It’s been awhile since I opined on AI. For those keeping score at home, I first wrote about OpenAI’s innovations back in 2018. At the time I was impressed with the demonstrations I saw, but also saw some real limitations that needed to be overcome. I revisited the topic two years ago where I said there were some valuable aspects of the technology, but there were good reasons to be skeptical about how transformative the technology would be. My hope was that it could be used to help empower human creativity as opposed to acting as a race to the bottom. I think in the two years since then we have enough information to see where things have gone, and unfortunately the race-to-the-bottom goals are winning. AI, more than anything else, is a tool for spam and cheap propaganda. Social media interactions are degrading, the ability to source hgih quality information on the internet is diminishing, and the overall reliability of outputs are decreasing. What we’ve gotten out of the deal is vibe coding, e.g. the ability to rapidly build apps that more or less work for toy projects. This is nice, but I think it is difficult to state how much less productive and well off we are as a society that we now need to contend with exponentially more spam in our web content.

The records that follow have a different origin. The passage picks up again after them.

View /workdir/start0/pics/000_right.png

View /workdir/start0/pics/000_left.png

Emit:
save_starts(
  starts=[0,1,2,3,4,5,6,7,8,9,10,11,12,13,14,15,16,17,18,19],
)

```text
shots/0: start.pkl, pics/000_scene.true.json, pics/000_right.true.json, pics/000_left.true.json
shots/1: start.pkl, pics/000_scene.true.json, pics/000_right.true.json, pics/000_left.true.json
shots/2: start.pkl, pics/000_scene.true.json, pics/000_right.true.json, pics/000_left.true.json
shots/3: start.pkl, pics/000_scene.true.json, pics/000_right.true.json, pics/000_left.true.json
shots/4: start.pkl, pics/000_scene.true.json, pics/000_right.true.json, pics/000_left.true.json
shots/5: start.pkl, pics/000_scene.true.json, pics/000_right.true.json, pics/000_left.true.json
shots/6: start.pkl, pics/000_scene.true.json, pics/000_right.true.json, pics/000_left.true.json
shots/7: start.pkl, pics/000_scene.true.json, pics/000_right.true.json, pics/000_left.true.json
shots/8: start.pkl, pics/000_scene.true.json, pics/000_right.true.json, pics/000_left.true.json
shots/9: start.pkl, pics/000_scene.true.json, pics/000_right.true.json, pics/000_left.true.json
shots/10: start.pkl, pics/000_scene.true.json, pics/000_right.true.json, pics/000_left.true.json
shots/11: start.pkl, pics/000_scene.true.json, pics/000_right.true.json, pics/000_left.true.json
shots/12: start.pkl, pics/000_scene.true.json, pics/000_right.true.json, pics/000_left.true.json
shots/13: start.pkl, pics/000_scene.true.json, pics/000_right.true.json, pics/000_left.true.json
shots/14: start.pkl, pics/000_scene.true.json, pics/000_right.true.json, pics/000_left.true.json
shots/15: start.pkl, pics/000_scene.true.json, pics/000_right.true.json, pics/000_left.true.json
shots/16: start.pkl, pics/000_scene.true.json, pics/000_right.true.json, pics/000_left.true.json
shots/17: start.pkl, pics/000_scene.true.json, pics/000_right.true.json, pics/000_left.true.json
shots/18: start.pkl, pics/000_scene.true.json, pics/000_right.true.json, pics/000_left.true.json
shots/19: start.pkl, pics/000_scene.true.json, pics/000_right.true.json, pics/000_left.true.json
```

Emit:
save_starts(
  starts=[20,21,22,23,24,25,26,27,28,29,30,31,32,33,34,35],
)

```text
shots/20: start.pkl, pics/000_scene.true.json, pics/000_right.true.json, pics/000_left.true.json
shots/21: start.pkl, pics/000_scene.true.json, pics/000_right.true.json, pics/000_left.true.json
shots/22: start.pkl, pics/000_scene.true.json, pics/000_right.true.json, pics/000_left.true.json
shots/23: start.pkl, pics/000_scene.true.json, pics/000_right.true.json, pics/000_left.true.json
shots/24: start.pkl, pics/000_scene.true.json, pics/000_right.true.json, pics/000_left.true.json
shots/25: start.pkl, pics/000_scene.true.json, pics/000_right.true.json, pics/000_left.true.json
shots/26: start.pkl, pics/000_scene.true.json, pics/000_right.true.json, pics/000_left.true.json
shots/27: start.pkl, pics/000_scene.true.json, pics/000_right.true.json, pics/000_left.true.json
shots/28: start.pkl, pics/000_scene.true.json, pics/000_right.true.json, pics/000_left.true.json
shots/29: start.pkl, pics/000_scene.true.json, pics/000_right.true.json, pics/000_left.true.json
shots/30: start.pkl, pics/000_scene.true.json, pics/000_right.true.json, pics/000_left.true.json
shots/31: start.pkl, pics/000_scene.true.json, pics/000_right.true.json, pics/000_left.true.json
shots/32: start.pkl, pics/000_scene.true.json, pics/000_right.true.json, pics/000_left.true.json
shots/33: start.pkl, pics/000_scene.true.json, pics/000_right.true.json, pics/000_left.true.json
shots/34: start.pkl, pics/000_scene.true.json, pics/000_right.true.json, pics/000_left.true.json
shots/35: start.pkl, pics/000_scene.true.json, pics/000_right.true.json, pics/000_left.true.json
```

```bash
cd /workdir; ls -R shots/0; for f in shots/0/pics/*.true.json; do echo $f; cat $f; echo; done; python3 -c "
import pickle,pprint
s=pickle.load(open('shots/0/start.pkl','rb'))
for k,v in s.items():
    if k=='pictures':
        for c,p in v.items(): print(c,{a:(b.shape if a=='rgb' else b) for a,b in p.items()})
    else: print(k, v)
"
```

The new dream among the AI booster set now is agentic AIs e.g. you use an AI prompt, and it takes that input, and runs it into some application that is able to actually do something useful for the user. Early results are not auspicious, but I have no doubt there will be some improvements along the way even if you can never fix the accuracy problem since LLMs are at their heart bullshit machines. I suspect at some point it will dawn on some of these developers that once they build a good enough application experience, they don’t actually need the AI at all, and we can get back to the business of building things that solve real-world problems. However in the meantime we do need to contend with the degraded information environment that has been unleashed on the world.